GSR 73(E) dated 31^st January, 2003-Concept of approved public testing Laboratories introduced for testing of drugs from Indian System of Medicine.

GSR 76 (E) dated 3^rd February, 2003-qualifications for the State Drug Licensing  and Controlling Authority for Indian System of Medicine prescribed under Rules 162-A.  

GSR 549 (E) dated 16th July, 2003-in Schedule K after Serial Number 32, entry number 33 is added vide which Nicotine gum containing upto 2 mg of nicotine are exempted from Provisions of Chapter IV of the Act.

Indian Extradition Act 1962 (34 of 1962)-

Applicability of the Provisions of Extradition Act 1962 Except Chapter III, to Italy-
Order No. GSR707(E) Dated 04.09.2003 : In the exercise of the power conferred by sub-section 4 of section 3 of the Indian Extradition Act 1962 (34 of 1962), the Central Government has directed that the provision of the said Act, other than Chapter III, shall apply to Italy with effect from the date of publication of this notification, in respect of the offences specified in the United Nations Convention against Illicit Traffic in Narcotic Drugs and Psychotropic Substance.

Exemption From Registration Procedure For Import Of All Types Of Approved And Unapproved Drugs Under The Advance Licencing Scheme
Trade Notice No. 05 / 2002-2007 Dated 08.10.2003: With a view to smoothly implement the provisions of the Policy Circulars No.9(RE-2003)/2002-07 dated 30.6.2003 and Policy circular No.15(RE-2003)/2002-2007, the members of trade and Industry have been informed of the procedure to be followed while making applications for grant of a fresh Advance Licence involving import of all drugs or while applying for grant of revalidation/extension in Export Obligation period/seeking enhancement in quantities in respect of an already issued Advance Licence.

Biological Diversity Rules, 2004
Notification No. GSR261(E) Dated 15.04.2004 : The Central government has framed the Biological Diversity Rules, 2004 to set out a provisions for appointment of chairperson for National Biodiversity Authority. Moreover the said rules provides the provisions for Pay & allowances to the chairperson. The rules describes that the said authority shall meet at least four times in a year normally after a period of three months at the Head quarters of the Authority or at such place as may be decided by the Chairperson.

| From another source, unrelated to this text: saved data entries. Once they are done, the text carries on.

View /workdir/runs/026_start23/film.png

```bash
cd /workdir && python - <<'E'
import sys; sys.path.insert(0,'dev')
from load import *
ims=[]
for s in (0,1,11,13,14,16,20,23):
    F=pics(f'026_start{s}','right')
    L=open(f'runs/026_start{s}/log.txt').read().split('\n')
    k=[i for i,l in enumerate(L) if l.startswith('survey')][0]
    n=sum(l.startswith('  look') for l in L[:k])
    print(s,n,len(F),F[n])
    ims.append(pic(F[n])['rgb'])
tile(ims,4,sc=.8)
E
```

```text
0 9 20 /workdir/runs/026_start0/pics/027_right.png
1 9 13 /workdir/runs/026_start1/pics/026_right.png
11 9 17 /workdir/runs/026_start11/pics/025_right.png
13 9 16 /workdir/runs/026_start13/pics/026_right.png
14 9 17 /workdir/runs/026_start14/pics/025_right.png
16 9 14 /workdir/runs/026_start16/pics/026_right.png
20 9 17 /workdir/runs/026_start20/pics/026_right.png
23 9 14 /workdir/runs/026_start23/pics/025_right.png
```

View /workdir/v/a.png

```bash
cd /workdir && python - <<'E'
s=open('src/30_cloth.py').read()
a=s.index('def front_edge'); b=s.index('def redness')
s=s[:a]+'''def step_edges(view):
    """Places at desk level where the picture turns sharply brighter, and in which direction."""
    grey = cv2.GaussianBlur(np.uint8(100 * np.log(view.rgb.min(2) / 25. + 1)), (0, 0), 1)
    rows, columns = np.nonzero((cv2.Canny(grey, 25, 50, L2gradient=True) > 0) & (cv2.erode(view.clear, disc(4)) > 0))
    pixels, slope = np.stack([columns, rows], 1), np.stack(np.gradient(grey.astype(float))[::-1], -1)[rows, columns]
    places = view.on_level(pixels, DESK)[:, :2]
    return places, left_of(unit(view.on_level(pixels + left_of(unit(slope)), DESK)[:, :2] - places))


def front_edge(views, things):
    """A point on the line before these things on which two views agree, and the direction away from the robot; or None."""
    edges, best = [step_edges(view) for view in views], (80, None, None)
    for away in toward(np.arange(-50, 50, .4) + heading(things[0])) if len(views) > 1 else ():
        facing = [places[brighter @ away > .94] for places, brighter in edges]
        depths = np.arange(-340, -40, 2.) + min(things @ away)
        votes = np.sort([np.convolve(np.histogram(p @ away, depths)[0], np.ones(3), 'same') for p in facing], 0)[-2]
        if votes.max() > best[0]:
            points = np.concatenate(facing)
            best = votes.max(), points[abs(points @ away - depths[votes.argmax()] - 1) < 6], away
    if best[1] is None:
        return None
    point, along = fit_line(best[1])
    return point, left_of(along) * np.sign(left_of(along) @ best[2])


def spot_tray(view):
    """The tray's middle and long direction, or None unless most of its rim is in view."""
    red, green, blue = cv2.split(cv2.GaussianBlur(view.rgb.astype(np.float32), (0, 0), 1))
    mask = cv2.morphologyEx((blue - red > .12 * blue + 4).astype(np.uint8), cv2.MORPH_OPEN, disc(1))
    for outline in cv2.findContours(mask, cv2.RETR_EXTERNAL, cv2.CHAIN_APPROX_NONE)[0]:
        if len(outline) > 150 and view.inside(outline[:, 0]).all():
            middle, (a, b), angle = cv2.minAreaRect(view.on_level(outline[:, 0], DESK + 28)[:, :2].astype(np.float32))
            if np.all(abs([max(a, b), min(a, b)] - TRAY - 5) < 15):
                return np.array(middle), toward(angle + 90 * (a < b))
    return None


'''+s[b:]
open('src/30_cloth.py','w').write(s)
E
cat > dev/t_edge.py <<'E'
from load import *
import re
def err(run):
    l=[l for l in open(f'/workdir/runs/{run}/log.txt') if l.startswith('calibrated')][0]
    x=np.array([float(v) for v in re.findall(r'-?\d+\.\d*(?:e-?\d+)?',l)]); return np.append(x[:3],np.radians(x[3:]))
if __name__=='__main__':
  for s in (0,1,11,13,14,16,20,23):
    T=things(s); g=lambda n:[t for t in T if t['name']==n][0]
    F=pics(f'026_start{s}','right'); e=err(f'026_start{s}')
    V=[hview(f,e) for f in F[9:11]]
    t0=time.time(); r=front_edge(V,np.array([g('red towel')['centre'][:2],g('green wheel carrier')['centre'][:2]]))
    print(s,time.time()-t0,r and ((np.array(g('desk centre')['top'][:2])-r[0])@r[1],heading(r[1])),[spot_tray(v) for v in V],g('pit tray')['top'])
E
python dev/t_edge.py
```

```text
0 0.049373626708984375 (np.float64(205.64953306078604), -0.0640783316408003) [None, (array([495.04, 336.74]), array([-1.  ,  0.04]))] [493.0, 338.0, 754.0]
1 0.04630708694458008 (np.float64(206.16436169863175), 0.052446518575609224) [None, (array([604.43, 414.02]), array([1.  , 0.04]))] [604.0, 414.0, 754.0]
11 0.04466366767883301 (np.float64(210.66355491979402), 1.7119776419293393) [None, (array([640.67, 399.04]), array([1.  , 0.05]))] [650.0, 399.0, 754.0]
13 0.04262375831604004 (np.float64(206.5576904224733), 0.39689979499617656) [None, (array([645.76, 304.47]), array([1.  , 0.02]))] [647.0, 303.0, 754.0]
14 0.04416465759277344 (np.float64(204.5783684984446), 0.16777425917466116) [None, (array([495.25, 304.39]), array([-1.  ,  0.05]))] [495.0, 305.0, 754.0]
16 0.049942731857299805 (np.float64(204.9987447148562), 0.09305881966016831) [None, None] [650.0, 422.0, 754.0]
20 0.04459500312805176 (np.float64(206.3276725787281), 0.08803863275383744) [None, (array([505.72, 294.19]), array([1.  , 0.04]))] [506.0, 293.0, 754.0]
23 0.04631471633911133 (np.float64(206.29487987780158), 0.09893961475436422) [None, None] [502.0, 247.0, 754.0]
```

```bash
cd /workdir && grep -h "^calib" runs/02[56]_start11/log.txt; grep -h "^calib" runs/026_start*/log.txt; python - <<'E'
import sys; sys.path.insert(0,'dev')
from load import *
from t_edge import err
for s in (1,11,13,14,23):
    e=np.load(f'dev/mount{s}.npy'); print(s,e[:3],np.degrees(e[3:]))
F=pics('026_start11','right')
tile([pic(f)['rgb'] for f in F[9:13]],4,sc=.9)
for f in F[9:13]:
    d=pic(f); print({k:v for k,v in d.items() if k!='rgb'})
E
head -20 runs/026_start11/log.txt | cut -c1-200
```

Special Economic Zone Rules, 2003, and Special Economic Zone (Customs Procedure) Regulations, 2003-

Operationalisation of the Provision of Chapter X A of the Customs Act, 1962
Circular No. 33/2004 Dated 12.05.2004 : Chapter XA of the Customs Act, 1962, containing the Special Provisions Relating To Special Economic Zone, has been made effective from 11-05-2004. The impact of the same has been made on Special Economic Zone Rules, 2003, and Special Economic Zone (Customs Procedure) Regulations, 2003. The said rules & regulations were notified earlier on 22.07.2003 but these have also been made effective from the 11.05.2004.